Rilla Alexander: The Right Mix of Personality and Fun

Rilla Alexander

Rilla Alexander is an Australian-born, Los Angeles based designer, illustrator and picture book maker whose work has appeared on everything from toys and teacups to buses and buildings. Here Alexander discusses creating the Hippo Park logo and the Hippo Park Pals series.

Would you please tell our readers about the Hippo Park Pals books? 

Hippo Park Pals are a series of tiny books for preschoolers. The first four books are set in a playground and are about what it feels like to summon the courage to go down the slide, or to choose a new shovel in the sandbox when someone takes the one you wanted. They're also about imagination--turning into a swooshing rainbow on the swing or transforming into an upside-down roller coaster on the climbing frame. 

You have a special relationship with Hippo Park: you are the creator of the Hippo Park Pals series as well as the person who designed the Hippo Park imprint logo. Which came first? The books or the logo?

The logo! I became friends with Hippo Park's art director Amelia Mack while she was at Chronicle Books. We worked together on the Touchwords series, Motor Mix books and Jane Yolen's A Bear Sat on My Porch Today. When she and Jill Davis were getting started with plans for Hippo Park, they asked me to have a think about the logo. They explained that Hippo Park was about play and a space to be creative, spontaneous and silly. They also shared stories and photographs of the real Hippo Park playground on the Upper West Side of Manhattan, which inspired the name--Jill raised her two boys nearby and often took them there.

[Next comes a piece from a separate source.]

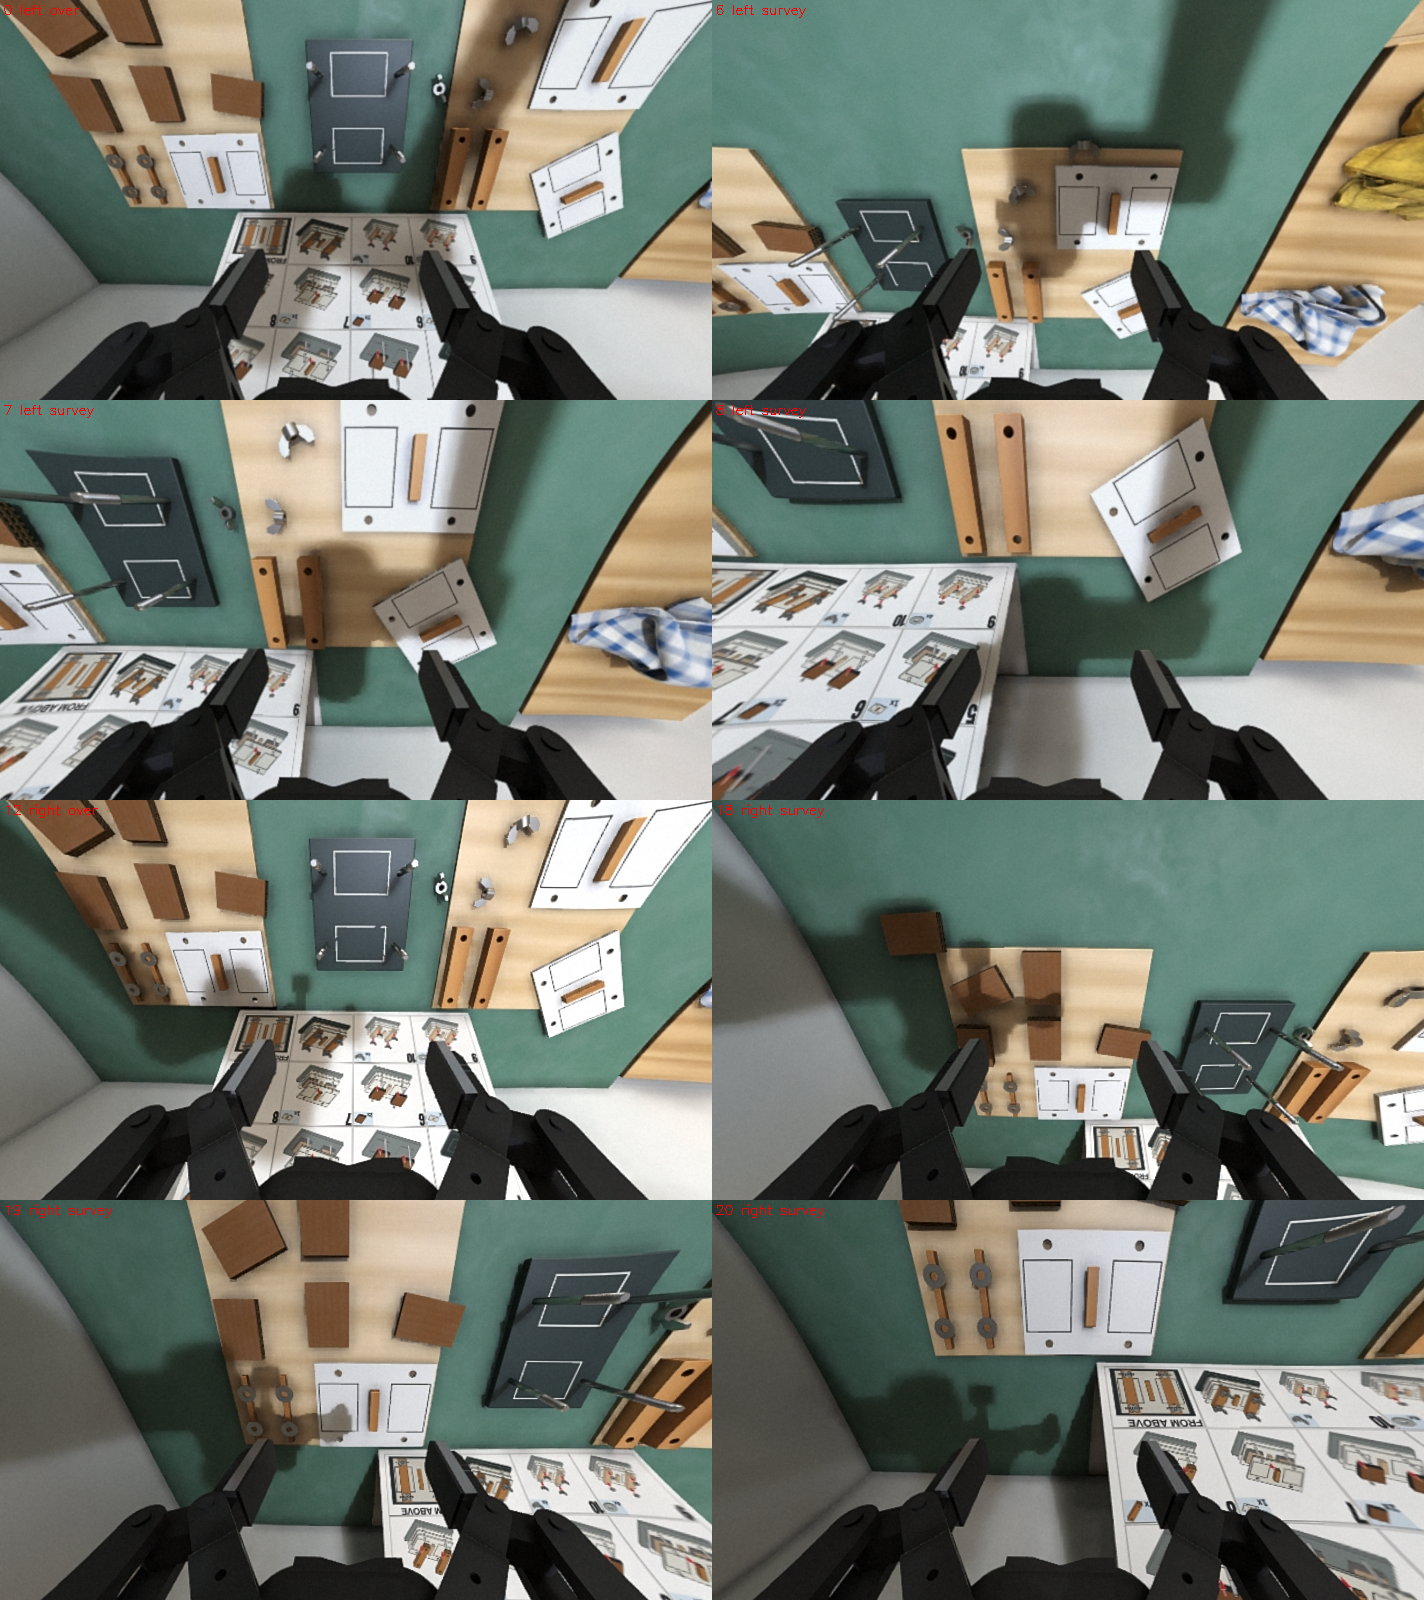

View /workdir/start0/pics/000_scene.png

Jill and Amelia were not convinced that the logo absolutely had to include a hippo, but amongst the sketches I did for them, there was a hippo who caught their attention. He had the right mix of personality and fun, was drawn loosely and simply in pencil and Jill immediately knew his name was Herbert. 

How did you go about making the logo into the Pals character?

While I finalized the logo and made sure it worked on such things as book spines and posters, we put our heads together to think more about who Herbert was. We decided that as a preschooler he would have been curious and imaginative and would have adventures in Hippo Park. That's when the idea for the books came about.

We named Herbert's sister Fiona after the baby hippo at Cincinnati Zoo. Coincidentally, I have a sister named Fiona. Herbert carries a teddy bear, who he sends down the slide first, because my other sister Emily told me that's what my nephew did when he was a preschooler.

Amelia suggested that rather than make board books we should make tiny full length picture books with dust jackets. Jill and I were very keen. I've got to say, everything from the logo to the books has been a true collaboration!

You also created the branding style guide for the imprint. Is this something with which you have previous experience? How was it approaching your characters as marketing and publicity materials?

I spent much of my early career focusing on designing corporate identities for companies, big and small. No matter the company, I always found it impossible to design a logo and all the applications without also designing a character. It became something I was known for, and I have since designed characters that have been made into a mascot costume for an international airport, used on the signage and interiors of a kid's science laboratory and turned into toys and merchandise. I like seeing my characters come to life in all forms, but especially in stories. The best part, though, is seeing kids fall in love with them and drawing their own versions. I very much hope that happens with Herbert and Fiona.